When I returned with the beer, a new couple had arrived to the party: the woman was dressed in a modern-day Southern Belle ball gown, satiny and emerald green, curly blonde hair and high heels. Which was not interesting. What was interesting was that her tall, big-shouldered boyfriend was squeezed into a practically identical dress, shoes, blonde wig, makeup over stubble. Before even introducing himself, he flat out said, “That’s the best H.I. costume I’ve ever seen.” (I have to imagine it was the only H.I. costume he’d ever seen, but I understood his point.)
I told him his perception was amazing because I was wearing only half the costume.
“It’s the shoes, the shirt, the whole getup,” he said, adding he’d seen the movie “about 90 times” and that he kept trying to get his girlfriend to watch it, which he took the liberty to point out to her, again. (“I know, I know!” she said, with exasperation.)
Costume Ingredients List
- Vintage ’80s striped shirt. $10 from RustyZipper.com. The one in the movie is knit but I couldn’t find one in that material. The chocolate brown, white and tan color scheme on the shirt I bought is similar, although the material is polyester/nylon.
- Vintage Lacoste jacket. Something I’d not noticed until freeze-framing the DVD: the wee alligator logo on H.I.’s jacket.

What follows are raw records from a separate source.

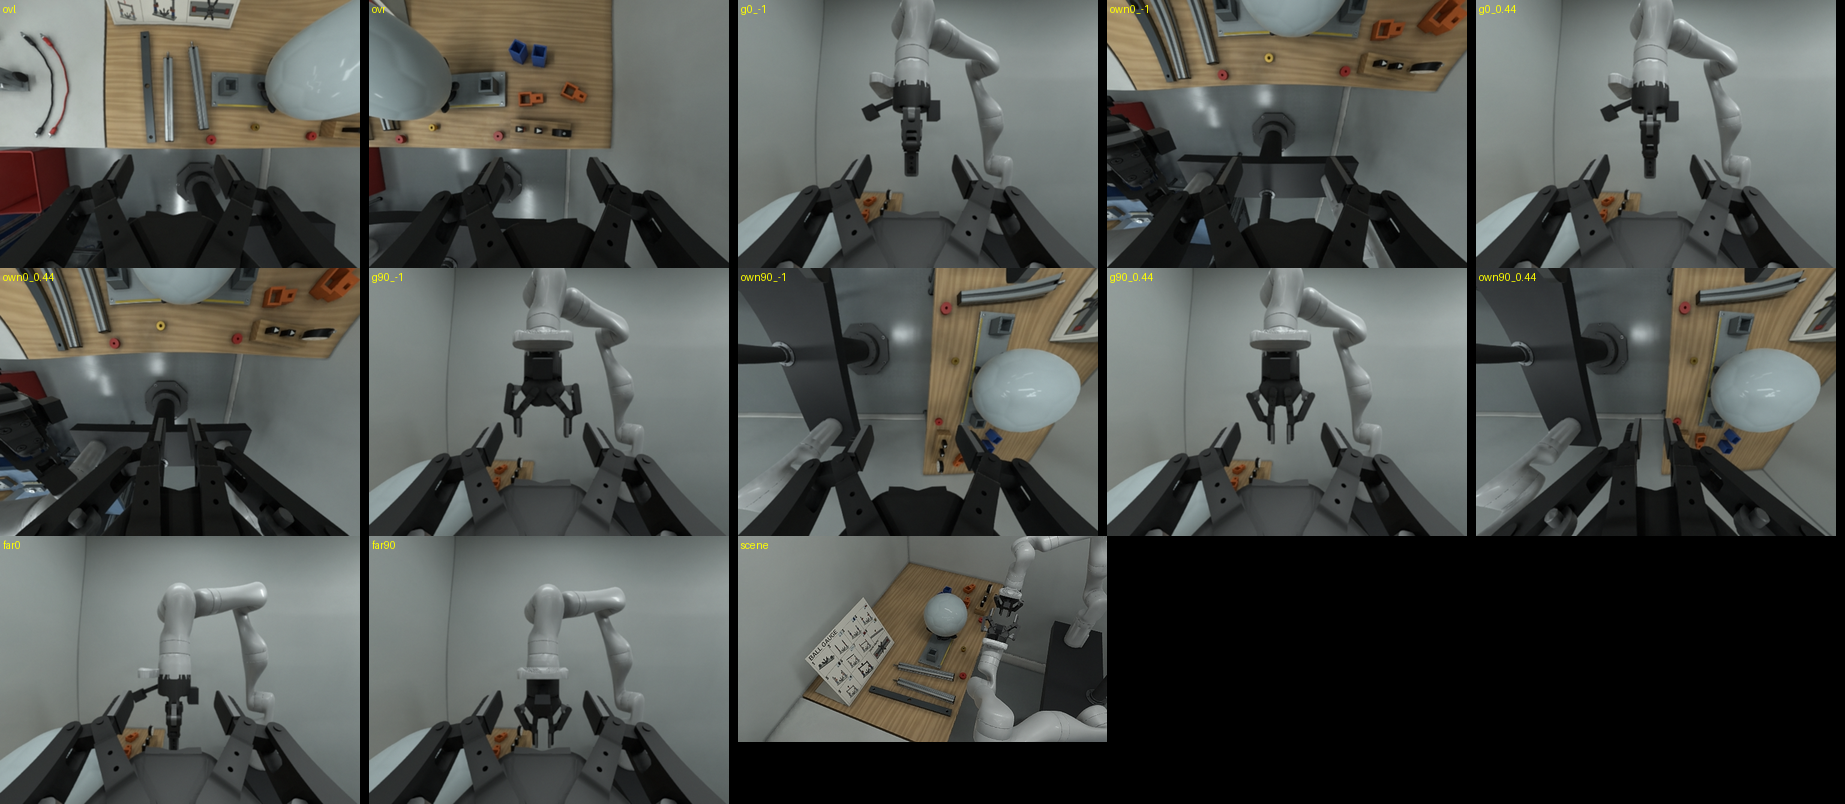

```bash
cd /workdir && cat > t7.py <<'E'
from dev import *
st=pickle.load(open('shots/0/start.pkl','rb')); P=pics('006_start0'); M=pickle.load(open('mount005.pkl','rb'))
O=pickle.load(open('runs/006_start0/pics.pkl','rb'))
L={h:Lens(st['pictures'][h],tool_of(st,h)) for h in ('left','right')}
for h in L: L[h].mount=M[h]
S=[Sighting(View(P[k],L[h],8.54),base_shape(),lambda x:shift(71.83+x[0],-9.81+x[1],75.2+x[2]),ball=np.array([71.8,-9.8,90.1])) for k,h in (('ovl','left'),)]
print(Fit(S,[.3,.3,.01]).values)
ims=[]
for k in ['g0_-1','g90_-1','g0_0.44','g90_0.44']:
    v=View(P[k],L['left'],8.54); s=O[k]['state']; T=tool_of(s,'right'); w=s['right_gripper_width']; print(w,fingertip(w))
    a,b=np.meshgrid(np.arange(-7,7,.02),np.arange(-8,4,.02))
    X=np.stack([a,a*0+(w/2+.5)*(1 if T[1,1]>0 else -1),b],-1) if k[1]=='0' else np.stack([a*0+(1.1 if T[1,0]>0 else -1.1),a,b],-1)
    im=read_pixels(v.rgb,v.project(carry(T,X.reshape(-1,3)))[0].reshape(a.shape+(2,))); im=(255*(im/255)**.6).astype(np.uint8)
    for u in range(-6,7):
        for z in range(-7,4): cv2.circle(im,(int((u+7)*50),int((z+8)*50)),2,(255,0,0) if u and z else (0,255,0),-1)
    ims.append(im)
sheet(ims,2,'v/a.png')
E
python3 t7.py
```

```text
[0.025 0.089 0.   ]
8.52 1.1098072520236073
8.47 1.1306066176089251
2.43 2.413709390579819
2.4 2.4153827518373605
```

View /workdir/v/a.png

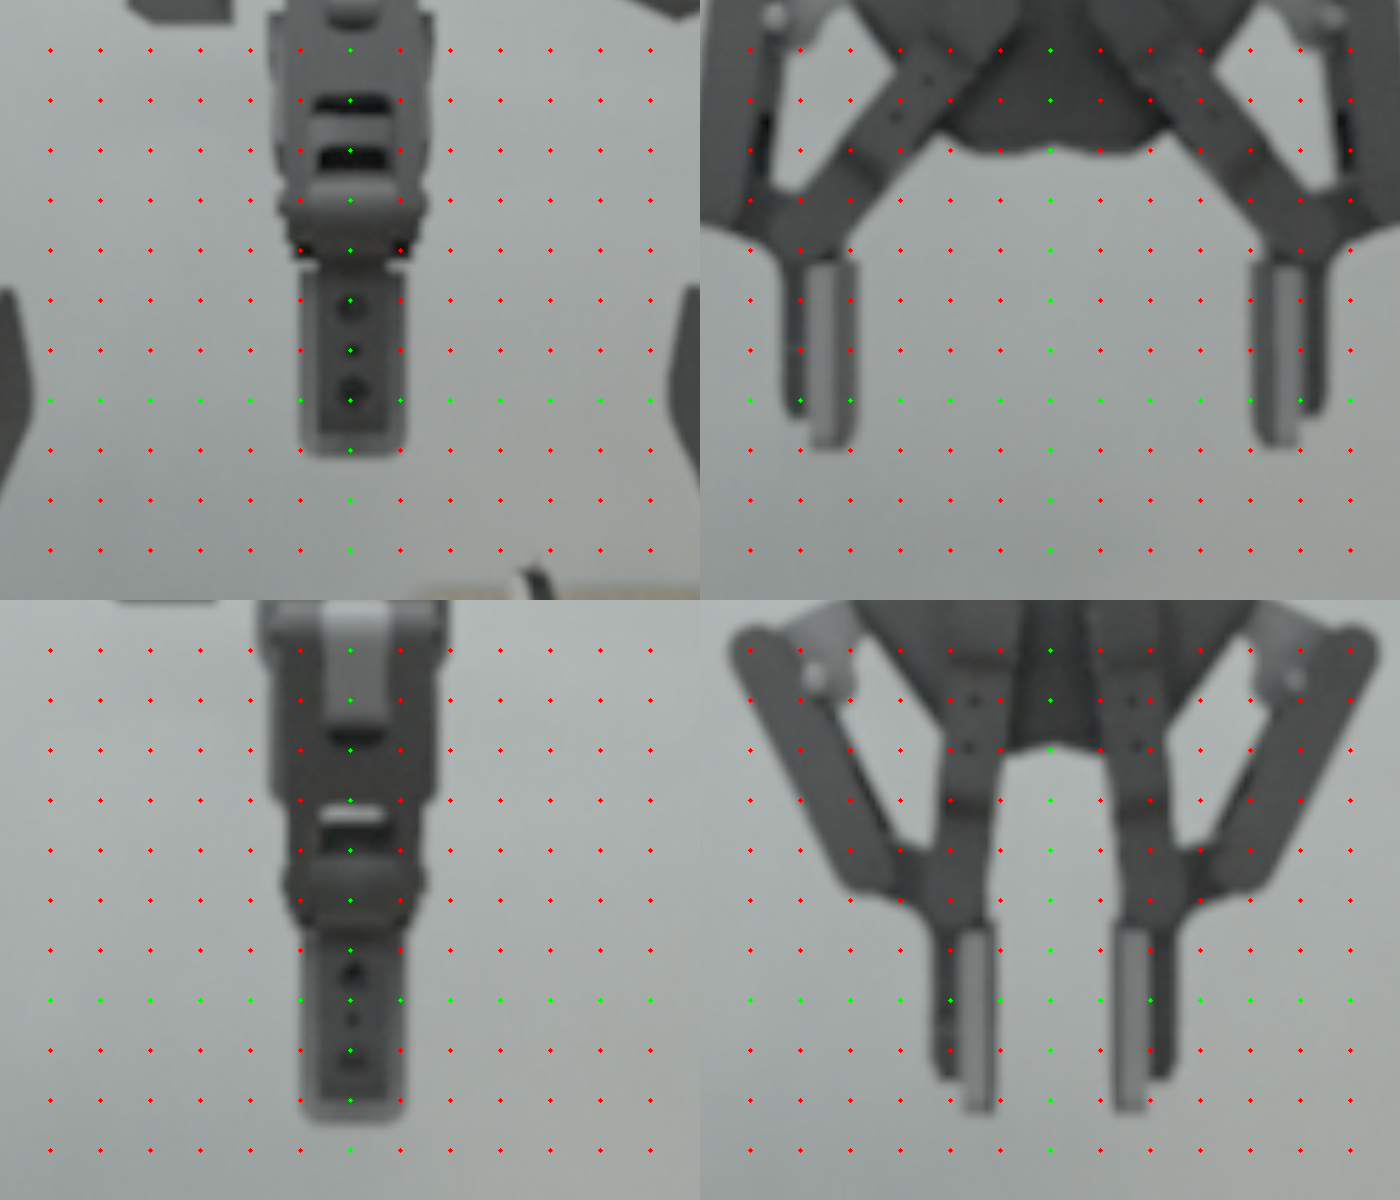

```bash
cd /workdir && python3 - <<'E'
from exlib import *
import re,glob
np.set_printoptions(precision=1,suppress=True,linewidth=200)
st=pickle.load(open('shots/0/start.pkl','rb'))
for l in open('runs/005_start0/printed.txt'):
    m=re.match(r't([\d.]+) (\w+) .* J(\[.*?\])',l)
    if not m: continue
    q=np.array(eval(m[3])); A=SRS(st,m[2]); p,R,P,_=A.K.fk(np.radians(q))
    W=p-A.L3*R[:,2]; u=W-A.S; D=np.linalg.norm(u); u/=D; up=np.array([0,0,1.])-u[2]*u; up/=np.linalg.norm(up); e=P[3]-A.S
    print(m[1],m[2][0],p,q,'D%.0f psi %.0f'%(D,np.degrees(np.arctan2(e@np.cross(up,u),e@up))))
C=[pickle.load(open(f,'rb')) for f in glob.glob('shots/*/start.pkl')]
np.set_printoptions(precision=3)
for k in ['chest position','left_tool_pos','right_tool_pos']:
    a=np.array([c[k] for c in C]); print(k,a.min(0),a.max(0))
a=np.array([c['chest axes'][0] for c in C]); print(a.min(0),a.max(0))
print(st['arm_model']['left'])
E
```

Imagine my surprise when I found the exact model jacket at Rags-A-Gogo on 14th Street.
- Pants. Straight Fit Gavin Chinos in off-white, on sale from Banana Republic. Nice to have at least one costume element that I can wear as everyday clothing, or at least pre-Labor Day clothing.
- Shoes. My favorite part of the costume: vintage white-weave Towncraft loafers, size 10 1/2. (There’s a brief scene in Raising Arizona of H.I. slipping on a nearly identical pair with a shoehorn then checking them in a mirror.) I bought them unchallenged on eBay for $5.99 from a woman named Natalie in Sioux Falls, South Dakota who described them as "very unique and classy."
- Tan dress socks. My own.
- Wig from New York’s finest cosmetics/costume-shop chain, Ricky’s. In the movie, H.I.’s longish brown hair juts out in the back from under the pantyhose. I cut the brim off an old fitted baseball cap, duct-taped a swath of hair from the wig to hang from the back of the cap, then wore the cap with the panty hose concealing it. Which I think worked well.
- Fake moustache. From one of those here-today, gone-tomorrow Halloween stores, Party City of Manhattan on 14th Street. In retrospect, I should have grown my own as the ladies suggested. When I trimmed this one, it got Hitlerish.
- Pantyhose and a pack Huggies diapers from CVS/Pharmacy.
- Belt. I didn’t allow enough time to get one like H.I.’s, cloth with horizontal colored pinstripes, light brown leather ends and brass-plated buckle. “No one’s going to notice that!” someone had told me earlier. Not everyone understands my recent passion for Halloween costumes. Earlier this month, the L.A. Times published an article (“’Darjeeling Limited’s’ Style Infusion” by Monica Corcoran) on Wes Anderson’s obsession with style and costumes that concluded with a quote by him: “When I was a kid and went to a movie, I might come out of the theater and want to be one of the characters. The first thing I did was try to get the costume right.” I hear ya, Wes.
Postscript, Mon., Oct. 29, 2007: Email excerpt from Kelly: “I just wanted to let you know, in case you were planning on dressing up again, that you left your Huggies in my bedroom. Which is something I’d never thought I’d say.”